I don’t use the phrase “run the gauntlet.” However, I have read and heard it lately. This is because I read the book American on Purpose by Craig Ferguson and watch him on The Late Late Show.

I don’t really know the meaning. I know that Craig Ferguson used it in referring to something that bullies made him do in Scotland. Looking at the information for the phrase, it turns out that it means, “to go through a series of criticisms by your detractors.”

The phrase that I am more familiar with when it comes to the word “gauntlet” is “throw down the gauntlet.” This is when one knight would challenge another knight or one member of the English nobility would challenge another member of the English nobility to a challenge. The person issuing the challenge would literal throw down the gauntlet. Gauntlets are very stern gloves, even sterner than gardening gloves now called gauntlets, that knights and nobility wore.

When I was young, I’d get the word “gauntlet” confused with “goblet,” and imagine a knight bringing out a goblet and throwing it on the ground. I now understand the difference, but it is fun to joke about throwing down the goblet.
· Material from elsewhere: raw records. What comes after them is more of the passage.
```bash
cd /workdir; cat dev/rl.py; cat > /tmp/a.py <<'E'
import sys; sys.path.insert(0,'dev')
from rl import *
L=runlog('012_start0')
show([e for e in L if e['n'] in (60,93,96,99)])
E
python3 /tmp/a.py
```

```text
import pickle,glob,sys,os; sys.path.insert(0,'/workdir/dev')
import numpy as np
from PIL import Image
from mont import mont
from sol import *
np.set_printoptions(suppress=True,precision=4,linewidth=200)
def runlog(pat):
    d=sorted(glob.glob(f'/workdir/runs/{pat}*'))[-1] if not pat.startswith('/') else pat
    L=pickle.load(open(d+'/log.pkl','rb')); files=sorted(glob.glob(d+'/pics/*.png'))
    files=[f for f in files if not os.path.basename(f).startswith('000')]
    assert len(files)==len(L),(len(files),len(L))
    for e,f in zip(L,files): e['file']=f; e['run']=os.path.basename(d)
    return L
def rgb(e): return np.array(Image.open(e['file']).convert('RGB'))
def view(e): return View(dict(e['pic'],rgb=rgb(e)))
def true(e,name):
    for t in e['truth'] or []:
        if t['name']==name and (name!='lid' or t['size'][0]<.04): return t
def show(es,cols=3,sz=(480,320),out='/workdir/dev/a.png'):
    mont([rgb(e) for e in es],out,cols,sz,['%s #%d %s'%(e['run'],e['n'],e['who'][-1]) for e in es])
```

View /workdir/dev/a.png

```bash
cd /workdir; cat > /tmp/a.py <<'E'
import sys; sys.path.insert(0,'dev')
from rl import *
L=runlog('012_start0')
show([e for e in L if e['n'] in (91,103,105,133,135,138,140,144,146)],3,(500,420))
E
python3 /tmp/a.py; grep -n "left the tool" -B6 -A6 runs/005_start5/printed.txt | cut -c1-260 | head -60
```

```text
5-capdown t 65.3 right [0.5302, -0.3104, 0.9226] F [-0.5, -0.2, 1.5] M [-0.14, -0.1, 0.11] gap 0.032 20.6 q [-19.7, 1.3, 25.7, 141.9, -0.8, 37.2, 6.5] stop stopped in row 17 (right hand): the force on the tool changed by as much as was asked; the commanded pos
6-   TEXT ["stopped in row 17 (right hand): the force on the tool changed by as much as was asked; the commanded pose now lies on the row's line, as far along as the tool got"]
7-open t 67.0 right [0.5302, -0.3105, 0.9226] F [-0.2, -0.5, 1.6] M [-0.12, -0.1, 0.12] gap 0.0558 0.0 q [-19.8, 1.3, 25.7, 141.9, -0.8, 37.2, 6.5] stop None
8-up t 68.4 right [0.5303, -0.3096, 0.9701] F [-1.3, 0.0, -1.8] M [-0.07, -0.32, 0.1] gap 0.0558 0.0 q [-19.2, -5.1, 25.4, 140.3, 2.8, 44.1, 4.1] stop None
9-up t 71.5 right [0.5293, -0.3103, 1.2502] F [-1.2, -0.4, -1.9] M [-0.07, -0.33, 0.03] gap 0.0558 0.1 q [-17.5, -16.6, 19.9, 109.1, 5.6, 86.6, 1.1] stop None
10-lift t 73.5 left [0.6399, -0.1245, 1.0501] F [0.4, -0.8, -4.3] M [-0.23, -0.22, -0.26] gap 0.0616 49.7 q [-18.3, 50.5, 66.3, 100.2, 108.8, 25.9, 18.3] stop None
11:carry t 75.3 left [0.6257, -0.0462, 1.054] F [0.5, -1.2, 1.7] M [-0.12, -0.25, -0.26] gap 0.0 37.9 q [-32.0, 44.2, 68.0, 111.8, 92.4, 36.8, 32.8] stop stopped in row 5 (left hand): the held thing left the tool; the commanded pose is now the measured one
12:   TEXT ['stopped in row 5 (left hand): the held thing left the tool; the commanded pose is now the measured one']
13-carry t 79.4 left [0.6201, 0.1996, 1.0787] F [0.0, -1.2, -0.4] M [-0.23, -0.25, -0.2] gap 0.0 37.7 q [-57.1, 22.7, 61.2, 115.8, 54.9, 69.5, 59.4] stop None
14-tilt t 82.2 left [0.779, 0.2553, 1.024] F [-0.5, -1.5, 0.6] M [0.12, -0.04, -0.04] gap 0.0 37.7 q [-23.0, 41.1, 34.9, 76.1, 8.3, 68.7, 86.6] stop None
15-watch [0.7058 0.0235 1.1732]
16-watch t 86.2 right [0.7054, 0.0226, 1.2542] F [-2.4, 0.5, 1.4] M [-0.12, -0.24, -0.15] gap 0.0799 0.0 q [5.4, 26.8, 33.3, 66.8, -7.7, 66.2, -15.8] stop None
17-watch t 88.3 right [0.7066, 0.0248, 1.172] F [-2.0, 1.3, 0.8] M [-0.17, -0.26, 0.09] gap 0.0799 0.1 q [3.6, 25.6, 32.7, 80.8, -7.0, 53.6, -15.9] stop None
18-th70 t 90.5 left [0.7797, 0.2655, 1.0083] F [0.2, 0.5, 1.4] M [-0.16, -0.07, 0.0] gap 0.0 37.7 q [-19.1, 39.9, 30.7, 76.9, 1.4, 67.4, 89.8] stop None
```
There was a form of punishment in British fighting where the person had to run up and down two rows of men that would whip and beat him. It was quite violent as the man running up and down the rows of men was stripped to the waist. It could be so violent that the man punished could even die from this punishment. People assume that gauntlets were worn by the people issuing the punishment. However, this is not true.

The reason that Craig Ferguson used the phrase is because the bullies in Scotland had made him “run the gauntlet” as they would form the two lines of men and beat up the person they were bullying.

Instead, the phrase “run the gauntlet” comes from the original name of this punishment, “run the gantelope” or “run the gantlope.” Gantelope or gantlope is an Anglicized form of the Swedish word gatlop or gatu-lop. The “gatlop” was the name for the gate of soldiers or knights created by the two rows of people.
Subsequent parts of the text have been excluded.